At three months, the first post-treatment endoscopy will be performed with WLE and NBI, with 4-quadrant biopsies obtained from the neo-Z-line and from the neosquamous epithelium. Complete eradication of IM and neoplasia is defined as absence of IM and neoplasia, from neo-Z-line and neosquamous biopsies obtained after 3 focal RFA sessions and/or escape treatment with APC/ER.
3. Rate of esophageal stenosis requiring dilatation, occurring during the focal RFA treatment phase.
Any patient who requires a dilatation session after any of the Barrx 90 procedures, is considered as having an esophageal stenosis. The number of patients with stenosis are documented, and the number of dilatation procedures required to resolve the stenosis are documented.
4. Overall complications requiring admission/unplanned endoscopy.
Number and severity of acute (during the procedure), early (0-48 hours) and late (>48 hours) complications. Complications are only recorded if they are clinically significant and graded as ‘mild’ (unplanned hospital admission, hospitalization <3 days, hemoglobin drop <3 g/dL, no transfusion), ‘moderate’ (4-10 days hospitalization, <4 units blood transfusion, need for unplanned endoscopy), ‘severe’ (hospitalization >10 days, intensive care unit admission, need for surgery, >4 units of blood transfusion) or ‘fatal’ (death attributable to procedure <30 days or longer with continuous hospitalization).
5. Post-procedural pain immediately after RFA and after 2 days.
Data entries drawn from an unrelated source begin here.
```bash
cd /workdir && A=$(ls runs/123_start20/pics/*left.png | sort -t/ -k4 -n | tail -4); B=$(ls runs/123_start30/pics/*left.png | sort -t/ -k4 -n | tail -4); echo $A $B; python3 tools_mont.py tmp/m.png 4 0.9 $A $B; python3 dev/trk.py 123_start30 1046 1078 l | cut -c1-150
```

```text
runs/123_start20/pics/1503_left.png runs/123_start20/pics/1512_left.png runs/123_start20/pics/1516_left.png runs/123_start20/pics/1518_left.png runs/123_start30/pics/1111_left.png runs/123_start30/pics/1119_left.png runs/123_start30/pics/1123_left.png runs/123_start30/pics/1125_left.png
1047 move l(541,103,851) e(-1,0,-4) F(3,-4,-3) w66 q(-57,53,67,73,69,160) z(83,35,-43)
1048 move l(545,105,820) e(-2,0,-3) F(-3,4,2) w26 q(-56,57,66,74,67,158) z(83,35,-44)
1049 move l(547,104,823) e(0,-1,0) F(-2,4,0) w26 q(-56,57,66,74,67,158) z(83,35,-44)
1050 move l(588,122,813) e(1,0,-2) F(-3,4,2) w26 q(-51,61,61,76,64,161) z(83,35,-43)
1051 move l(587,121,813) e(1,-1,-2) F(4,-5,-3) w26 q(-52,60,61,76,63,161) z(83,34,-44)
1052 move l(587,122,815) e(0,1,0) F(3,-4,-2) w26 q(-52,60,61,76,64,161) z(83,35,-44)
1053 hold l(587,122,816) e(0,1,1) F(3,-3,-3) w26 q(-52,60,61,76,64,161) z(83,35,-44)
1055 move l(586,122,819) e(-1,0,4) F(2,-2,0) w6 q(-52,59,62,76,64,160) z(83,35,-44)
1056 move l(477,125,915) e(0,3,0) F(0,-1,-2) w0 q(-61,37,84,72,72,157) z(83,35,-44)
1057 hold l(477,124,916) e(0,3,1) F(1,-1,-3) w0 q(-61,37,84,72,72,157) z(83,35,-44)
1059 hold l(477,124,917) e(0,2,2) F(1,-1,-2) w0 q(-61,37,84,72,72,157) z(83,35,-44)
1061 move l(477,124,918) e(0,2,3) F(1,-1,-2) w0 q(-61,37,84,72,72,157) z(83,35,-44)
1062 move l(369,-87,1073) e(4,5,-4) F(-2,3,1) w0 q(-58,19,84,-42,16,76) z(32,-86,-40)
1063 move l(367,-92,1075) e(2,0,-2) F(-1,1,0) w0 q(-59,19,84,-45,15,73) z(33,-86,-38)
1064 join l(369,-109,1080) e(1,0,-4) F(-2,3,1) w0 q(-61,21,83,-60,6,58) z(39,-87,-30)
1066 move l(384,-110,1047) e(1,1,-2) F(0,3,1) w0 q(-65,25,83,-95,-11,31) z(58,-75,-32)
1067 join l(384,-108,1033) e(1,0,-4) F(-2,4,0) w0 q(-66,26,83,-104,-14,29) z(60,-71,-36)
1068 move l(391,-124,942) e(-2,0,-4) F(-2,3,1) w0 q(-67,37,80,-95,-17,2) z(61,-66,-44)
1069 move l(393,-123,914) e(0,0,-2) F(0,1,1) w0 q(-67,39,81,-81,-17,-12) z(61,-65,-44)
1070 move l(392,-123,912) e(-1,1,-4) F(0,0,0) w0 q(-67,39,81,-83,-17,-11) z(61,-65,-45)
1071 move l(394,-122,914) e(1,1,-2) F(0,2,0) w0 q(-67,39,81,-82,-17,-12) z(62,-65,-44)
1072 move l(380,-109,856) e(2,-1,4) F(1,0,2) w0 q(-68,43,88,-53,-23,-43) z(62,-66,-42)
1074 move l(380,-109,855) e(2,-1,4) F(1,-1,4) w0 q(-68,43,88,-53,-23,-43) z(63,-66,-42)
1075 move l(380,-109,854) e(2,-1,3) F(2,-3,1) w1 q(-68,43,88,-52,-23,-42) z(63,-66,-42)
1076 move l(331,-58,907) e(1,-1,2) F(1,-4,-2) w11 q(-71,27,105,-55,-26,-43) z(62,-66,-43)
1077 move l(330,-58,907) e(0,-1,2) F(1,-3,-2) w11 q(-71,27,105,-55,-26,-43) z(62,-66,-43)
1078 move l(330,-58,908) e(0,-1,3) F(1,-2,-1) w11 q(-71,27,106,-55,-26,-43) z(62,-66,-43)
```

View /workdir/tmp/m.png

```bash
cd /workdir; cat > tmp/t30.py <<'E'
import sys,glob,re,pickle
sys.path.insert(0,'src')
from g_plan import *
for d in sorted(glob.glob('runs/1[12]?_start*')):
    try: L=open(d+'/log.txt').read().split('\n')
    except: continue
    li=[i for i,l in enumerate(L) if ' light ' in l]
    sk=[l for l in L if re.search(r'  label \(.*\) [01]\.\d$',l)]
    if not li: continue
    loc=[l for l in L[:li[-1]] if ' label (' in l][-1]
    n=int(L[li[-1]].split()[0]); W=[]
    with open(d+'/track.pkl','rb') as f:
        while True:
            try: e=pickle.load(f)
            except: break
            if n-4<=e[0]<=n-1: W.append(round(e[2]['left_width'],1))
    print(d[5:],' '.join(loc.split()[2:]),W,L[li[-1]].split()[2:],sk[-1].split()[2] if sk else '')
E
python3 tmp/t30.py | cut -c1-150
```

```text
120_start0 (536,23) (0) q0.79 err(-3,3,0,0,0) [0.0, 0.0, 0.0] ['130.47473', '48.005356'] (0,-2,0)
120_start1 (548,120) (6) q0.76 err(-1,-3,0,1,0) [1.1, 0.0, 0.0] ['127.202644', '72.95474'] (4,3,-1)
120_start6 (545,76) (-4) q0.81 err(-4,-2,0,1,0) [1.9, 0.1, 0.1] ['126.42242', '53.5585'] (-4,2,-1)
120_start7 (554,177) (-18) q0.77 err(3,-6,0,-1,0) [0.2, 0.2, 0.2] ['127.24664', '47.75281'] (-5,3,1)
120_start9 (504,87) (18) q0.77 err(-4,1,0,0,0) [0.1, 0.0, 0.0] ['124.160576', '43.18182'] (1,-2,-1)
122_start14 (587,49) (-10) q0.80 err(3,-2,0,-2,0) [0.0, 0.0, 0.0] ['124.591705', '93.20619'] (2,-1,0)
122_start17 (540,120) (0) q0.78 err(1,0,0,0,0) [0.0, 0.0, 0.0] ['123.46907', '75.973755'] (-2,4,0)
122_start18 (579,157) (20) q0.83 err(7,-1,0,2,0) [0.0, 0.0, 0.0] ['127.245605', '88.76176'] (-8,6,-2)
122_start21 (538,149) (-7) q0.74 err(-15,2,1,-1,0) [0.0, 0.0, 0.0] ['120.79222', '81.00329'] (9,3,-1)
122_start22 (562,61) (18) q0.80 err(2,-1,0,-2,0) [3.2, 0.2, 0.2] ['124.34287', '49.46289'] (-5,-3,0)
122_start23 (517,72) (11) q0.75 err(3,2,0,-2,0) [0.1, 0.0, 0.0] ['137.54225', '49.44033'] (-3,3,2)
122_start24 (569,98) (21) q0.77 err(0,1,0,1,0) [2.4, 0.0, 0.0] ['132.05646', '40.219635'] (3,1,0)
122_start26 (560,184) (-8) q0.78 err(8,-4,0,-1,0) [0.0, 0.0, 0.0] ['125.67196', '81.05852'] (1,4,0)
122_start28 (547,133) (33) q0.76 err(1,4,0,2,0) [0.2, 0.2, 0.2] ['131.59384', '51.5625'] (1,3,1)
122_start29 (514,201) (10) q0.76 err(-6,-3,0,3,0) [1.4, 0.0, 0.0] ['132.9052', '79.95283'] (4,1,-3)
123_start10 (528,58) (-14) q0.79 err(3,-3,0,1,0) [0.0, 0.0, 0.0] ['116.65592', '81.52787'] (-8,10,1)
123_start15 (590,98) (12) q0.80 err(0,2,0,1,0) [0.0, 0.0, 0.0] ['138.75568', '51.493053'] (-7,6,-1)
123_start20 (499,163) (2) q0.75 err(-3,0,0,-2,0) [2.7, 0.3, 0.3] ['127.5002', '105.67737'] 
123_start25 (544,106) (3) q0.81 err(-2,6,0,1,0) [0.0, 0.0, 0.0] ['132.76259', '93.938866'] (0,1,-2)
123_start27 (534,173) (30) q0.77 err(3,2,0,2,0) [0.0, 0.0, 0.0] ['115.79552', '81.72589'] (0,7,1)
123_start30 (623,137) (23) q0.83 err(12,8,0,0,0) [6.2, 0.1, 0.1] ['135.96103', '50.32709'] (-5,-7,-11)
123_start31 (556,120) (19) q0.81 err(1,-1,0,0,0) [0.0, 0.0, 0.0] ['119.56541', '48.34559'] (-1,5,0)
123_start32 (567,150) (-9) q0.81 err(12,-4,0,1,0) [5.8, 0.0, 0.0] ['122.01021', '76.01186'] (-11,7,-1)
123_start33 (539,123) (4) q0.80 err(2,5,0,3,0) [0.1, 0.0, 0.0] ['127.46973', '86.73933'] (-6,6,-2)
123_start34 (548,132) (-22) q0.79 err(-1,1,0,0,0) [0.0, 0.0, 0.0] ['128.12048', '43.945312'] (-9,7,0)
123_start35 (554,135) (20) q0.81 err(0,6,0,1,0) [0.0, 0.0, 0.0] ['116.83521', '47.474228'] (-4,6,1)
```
Post-procedural pain will be recorded using a visual-analogue scale (VAS) immediately after the procedure, as well as after two days by telephone follow-up.
6. Procedure time.
The following time points will be recorded to calculate total procedure time and treatment time: first introduction of the endoscope; first introduction of the Barrx 90 catheter; removal of the endoscope after finishing focal RFA treatment, including time to treat any acute complications occurring during the procedure.